5 points by Elho 12 years ago · 9 comments · 2 min read


I love to read a book, but maybe I even love more my collection of books. You know, time to time you walk by your bookcase, and you see books you've read and think: "ow that's right, I read that book ages ago, I loved it!" You take the book, read the back cover and just maybe you will re-read it. The same goes for physical bookshops.

I don't have this feeling when i'm reading books on my ipad or ereader. Or when i'm browsing in an online book store.

I want to preserve that special feeling you get with books.

So here are two versions of my idea:

We keep the idea of ebooks. But instead of downloading tons of ebooks on your ipad or ereader. You still buy them in a shop. But with this difference that you don't buy a book made of paper, but you buy like a DVD styled case with an e-ink screen inside that contains only ONE book. This way you keep the old front and back cover and you can physically see what book you are buying. You can touch it, feel it, show it to others. And more important, after you have finished your book, you can place it in your home library. You don't have to take your ipad or ereader to browse through all the books you have read.

A disadvantage I can see is that there must be a MASS production of e-ink displays... But, bookshops can stay alive, people still can go shopping for books or lend out "real" books to friends...

Another idea:

We keep the whole idea of ebooks and ebook stores like amazon.

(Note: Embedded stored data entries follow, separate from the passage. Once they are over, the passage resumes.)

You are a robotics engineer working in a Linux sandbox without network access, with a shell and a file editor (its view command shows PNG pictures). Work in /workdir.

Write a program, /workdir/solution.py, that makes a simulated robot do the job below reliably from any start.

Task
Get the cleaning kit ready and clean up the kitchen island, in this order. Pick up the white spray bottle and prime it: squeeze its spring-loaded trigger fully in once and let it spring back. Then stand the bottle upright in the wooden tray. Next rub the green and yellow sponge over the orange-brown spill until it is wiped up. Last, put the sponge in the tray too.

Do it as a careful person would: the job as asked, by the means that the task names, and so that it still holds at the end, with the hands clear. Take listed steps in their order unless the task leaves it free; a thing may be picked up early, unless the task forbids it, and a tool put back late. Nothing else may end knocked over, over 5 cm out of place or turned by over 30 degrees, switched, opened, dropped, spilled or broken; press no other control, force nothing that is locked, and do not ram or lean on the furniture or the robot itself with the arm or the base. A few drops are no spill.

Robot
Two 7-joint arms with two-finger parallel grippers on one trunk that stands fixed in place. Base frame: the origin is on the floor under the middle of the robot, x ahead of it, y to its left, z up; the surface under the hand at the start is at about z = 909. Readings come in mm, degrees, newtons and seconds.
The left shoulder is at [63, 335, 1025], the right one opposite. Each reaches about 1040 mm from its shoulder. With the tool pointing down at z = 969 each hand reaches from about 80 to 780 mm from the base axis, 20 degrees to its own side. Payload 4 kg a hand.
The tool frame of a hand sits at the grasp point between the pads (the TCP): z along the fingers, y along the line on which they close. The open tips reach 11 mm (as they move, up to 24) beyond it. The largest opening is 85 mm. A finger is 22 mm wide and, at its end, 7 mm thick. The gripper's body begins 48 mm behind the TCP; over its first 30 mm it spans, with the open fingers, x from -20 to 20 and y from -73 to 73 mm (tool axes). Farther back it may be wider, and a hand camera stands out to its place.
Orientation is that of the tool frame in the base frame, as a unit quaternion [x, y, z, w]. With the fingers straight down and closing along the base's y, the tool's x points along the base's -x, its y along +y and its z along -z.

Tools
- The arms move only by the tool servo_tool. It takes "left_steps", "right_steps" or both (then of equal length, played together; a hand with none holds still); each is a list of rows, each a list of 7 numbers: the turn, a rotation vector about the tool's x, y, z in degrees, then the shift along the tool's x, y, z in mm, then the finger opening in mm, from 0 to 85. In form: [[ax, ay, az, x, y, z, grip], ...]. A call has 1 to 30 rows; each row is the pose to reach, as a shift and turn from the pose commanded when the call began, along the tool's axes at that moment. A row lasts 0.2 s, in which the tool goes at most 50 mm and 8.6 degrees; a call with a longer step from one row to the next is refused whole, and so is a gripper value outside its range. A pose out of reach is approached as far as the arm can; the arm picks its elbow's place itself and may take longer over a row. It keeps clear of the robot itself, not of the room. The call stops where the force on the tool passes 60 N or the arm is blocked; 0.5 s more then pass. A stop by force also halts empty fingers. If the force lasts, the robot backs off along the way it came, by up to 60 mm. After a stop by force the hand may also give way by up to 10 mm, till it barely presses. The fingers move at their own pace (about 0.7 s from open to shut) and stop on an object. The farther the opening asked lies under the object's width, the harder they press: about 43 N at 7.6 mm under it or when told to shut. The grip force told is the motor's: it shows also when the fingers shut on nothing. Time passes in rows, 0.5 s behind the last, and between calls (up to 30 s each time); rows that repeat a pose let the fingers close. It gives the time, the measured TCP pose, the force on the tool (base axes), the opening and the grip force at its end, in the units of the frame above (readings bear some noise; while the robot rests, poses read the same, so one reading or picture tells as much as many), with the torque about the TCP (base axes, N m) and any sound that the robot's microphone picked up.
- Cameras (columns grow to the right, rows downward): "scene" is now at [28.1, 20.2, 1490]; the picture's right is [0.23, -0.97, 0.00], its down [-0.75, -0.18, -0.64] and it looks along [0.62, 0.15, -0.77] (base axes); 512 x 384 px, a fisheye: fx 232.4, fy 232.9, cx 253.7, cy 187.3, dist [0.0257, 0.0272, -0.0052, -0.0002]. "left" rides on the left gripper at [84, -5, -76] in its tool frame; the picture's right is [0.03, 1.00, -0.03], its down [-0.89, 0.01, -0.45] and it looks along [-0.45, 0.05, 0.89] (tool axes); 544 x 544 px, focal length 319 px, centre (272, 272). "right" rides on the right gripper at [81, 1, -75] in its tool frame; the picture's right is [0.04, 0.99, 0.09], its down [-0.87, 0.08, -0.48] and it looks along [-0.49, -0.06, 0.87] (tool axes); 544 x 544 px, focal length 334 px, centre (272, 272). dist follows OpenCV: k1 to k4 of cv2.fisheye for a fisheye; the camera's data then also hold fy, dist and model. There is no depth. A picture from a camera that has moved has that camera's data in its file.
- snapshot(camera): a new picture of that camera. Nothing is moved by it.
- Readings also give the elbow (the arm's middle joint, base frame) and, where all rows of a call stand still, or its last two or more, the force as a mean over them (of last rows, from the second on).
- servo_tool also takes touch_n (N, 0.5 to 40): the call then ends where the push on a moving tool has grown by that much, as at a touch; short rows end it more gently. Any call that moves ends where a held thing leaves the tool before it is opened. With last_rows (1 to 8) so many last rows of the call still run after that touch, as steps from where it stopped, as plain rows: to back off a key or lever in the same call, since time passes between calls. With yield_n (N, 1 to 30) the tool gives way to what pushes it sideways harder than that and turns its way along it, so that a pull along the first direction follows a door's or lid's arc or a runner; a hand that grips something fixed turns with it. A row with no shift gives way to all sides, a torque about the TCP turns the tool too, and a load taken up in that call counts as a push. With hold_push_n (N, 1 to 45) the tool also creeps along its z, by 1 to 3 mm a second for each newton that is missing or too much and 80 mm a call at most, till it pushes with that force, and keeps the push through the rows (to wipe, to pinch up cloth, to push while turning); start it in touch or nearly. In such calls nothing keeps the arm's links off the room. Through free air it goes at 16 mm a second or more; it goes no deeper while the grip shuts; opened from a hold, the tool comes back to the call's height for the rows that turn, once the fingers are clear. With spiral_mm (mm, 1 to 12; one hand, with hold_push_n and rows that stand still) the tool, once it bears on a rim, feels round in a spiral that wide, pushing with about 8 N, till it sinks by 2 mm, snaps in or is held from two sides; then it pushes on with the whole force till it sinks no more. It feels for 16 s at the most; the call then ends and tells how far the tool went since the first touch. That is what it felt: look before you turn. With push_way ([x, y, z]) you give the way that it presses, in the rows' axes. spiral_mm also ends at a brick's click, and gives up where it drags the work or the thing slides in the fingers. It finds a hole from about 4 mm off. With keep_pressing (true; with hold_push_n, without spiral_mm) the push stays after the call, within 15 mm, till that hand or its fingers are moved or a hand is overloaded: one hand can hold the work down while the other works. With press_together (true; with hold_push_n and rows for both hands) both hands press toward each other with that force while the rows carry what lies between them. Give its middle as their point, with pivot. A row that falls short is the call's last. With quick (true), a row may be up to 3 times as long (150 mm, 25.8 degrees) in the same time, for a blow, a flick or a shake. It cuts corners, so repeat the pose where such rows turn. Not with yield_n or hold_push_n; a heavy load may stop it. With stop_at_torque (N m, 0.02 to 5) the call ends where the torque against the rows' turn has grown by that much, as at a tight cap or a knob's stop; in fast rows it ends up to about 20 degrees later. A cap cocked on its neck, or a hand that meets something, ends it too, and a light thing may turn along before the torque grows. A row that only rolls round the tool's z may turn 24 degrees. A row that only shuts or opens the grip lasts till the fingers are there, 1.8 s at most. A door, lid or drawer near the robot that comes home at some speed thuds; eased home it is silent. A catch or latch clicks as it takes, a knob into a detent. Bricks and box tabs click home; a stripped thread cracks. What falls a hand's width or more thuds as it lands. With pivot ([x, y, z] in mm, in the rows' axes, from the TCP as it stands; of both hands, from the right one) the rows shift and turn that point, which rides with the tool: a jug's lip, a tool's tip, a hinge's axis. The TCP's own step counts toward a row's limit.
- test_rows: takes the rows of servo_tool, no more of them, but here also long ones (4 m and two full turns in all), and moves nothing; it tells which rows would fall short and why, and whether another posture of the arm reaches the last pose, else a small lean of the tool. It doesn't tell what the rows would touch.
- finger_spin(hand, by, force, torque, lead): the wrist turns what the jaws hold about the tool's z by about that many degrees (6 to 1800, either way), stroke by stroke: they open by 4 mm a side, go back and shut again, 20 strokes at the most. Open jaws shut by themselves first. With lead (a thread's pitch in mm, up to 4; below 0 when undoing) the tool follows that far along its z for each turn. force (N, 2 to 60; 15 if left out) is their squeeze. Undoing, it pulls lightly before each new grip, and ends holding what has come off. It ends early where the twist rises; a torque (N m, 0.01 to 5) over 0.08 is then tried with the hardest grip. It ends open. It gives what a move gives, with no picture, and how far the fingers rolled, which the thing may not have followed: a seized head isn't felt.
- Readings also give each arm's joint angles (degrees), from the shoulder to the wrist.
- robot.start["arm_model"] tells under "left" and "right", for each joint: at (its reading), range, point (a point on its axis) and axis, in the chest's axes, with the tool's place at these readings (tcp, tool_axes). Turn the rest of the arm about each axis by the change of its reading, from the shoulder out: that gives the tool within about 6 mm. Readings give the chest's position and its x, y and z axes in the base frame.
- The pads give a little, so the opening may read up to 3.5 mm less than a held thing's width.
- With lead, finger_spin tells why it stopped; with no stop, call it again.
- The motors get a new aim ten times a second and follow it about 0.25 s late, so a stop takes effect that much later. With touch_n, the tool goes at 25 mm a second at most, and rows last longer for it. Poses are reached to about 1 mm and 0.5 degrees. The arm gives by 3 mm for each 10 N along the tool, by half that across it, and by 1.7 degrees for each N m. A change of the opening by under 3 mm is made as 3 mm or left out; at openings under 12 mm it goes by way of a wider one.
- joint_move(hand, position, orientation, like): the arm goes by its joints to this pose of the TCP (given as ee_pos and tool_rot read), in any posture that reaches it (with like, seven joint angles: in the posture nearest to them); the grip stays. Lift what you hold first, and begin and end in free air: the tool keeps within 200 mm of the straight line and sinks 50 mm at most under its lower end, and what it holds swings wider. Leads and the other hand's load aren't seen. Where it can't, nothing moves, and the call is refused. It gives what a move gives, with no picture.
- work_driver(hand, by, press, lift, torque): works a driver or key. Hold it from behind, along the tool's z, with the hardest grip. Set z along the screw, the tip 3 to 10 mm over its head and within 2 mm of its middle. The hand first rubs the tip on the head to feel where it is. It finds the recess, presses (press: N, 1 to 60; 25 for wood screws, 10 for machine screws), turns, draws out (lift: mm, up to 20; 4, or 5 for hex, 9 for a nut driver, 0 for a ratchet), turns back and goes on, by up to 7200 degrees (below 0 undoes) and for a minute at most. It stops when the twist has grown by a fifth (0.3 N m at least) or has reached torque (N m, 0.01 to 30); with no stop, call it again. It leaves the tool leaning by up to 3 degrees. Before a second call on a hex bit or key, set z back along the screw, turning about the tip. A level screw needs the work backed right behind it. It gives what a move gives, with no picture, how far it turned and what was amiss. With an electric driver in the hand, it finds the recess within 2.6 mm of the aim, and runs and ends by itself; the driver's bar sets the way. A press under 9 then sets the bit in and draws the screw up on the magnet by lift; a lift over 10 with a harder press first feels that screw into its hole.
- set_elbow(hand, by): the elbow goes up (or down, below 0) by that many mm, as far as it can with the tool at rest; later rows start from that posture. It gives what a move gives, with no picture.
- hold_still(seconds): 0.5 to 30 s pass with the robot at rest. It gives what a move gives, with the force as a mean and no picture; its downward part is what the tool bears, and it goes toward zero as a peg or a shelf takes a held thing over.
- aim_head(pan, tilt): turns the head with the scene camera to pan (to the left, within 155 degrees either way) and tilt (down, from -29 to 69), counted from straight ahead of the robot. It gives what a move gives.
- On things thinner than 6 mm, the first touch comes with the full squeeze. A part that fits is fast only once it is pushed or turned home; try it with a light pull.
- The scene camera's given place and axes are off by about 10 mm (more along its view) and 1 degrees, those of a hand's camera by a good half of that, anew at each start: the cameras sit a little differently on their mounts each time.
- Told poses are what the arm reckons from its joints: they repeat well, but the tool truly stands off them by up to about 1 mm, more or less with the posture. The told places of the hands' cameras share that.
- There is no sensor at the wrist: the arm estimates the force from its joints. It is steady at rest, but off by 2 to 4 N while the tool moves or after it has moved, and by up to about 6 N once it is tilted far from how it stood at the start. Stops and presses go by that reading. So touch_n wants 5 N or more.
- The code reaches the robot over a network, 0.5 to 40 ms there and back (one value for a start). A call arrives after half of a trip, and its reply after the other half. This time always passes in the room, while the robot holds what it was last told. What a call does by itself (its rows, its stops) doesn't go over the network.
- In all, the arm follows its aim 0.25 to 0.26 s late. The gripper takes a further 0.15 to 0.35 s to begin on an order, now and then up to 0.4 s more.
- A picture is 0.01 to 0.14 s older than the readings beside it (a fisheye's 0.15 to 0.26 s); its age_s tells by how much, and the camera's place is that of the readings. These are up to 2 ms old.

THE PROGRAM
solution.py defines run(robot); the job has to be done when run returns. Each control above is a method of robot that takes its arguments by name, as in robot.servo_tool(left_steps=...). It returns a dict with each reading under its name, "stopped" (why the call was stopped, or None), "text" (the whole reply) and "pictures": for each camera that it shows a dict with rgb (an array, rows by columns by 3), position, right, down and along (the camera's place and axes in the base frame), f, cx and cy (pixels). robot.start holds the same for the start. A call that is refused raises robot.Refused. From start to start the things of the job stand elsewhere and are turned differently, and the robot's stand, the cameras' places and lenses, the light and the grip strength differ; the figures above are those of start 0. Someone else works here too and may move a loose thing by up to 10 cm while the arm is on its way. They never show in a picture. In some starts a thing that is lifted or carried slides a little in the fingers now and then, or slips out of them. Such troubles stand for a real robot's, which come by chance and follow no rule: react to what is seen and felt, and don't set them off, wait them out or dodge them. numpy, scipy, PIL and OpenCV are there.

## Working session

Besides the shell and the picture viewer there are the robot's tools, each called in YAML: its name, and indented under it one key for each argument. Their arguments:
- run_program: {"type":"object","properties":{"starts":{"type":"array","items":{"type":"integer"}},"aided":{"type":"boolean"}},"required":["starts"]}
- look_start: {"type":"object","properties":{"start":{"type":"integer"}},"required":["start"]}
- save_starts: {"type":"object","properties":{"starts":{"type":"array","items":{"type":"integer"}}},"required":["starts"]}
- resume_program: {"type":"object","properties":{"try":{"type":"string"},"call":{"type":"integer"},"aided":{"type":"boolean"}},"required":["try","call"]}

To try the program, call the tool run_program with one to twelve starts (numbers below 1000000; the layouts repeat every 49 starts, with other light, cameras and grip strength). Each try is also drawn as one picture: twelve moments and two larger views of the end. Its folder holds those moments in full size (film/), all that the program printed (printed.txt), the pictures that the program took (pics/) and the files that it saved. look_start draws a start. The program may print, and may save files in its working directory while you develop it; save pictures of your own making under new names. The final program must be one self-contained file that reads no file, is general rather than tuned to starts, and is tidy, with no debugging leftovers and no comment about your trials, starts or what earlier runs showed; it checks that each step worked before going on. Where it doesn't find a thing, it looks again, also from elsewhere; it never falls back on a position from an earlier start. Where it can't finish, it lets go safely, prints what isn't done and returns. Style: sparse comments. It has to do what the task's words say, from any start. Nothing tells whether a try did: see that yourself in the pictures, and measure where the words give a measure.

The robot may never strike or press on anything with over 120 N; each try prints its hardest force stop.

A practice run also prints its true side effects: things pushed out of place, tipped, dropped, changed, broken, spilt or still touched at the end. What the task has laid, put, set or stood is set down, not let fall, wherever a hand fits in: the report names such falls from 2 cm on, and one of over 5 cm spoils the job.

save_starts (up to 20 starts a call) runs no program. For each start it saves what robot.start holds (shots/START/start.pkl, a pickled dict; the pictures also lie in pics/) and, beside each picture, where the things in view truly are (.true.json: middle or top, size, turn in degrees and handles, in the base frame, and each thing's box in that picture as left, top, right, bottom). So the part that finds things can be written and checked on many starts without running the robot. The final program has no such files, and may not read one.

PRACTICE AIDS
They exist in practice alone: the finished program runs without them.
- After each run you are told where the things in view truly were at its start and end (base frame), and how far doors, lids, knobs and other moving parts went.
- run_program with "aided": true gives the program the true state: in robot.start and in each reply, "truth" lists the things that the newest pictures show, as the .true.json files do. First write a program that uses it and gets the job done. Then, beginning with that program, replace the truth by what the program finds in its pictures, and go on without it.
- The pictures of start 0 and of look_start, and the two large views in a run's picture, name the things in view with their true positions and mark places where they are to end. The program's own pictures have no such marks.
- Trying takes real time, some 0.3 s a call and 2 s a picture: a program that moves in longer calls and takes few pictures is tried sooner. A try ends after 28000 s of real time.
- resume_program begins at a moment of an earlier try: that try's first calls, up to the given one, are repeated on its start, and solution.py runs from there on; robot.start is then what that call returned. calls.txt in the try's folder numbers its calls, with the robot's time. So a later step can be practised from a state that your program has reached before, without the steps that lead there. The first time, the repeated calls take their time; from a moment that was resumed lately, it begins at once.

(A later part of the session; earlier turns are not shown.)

People just download their books on ipads or e-readers. But their book covers will be synced on special designed displays that you can buy and place in your existing home library. So, out with the old books, in with the displays that show your ebooks. You can't take out any books of this library. But you and others can SEE what books you are reading.

So, what do you think?

cstross 12 years ago

A disadvantage I can see is that there must be a MASS production of e-ink displays...

Cost of goods will cripple this scheme, because you seem to have implicitly assumed that the price you pay for a book in a shop is on the same order as the manufacturing cost of goods for the book block in your hand.

It's not.

Roughly 10% of the SRP of a book sold through a bricks'n'mortar store is reflected in the cost of goods -- a mass market paperback costs 50-80 cents to manufacture, and a bound hardcover costs about $2.00-2.50, of which a surprising chunk goes on stitching it into the binding, and printing the glossy wrap-around. (Ratios are a bit different in the UK where, for example, hardbacks are perfect (glue) bound rather than saddle-stitched.)

I can conceive of a low-resolution e-ink reader primed with a roughly 1Mb FLASH chip containing a single novel wholesaling for maybe $15-20, if produced by the million. I can't see the same tech wholesaling for $1-$2.

2. A secondary issue: in some genres, readers adopted ebook reader technology early precisely because the other public couldn't tell what they were reading. This was identified as an issue by Harlequin's market researchers -- Romance leads category fiction sales, accounting for about 50% of the total, and Romance readers are a little twitchy about being judged for their choice of reading by other members of the public they encounter e.g. on public transport or elsewhere where they might be reading. This runs exactly opposite to what you're suggesting.

  • ElhoOP 12 years ago

    That is indeed the exact opposite of what i'm trying to achieve with my idea. 50% is a lot!!

    Pricewise, i have no idea how e-reader technology will evolve. It must indeed be very cheap to produce. On the other hand, you still have people that buy new records over mp3's in the iTunes store...

lukevdp 12 years ago

The first step would be to validate the opinion that people prefer to see the books they read. Then you would need to find out how much people are willing to pay for it.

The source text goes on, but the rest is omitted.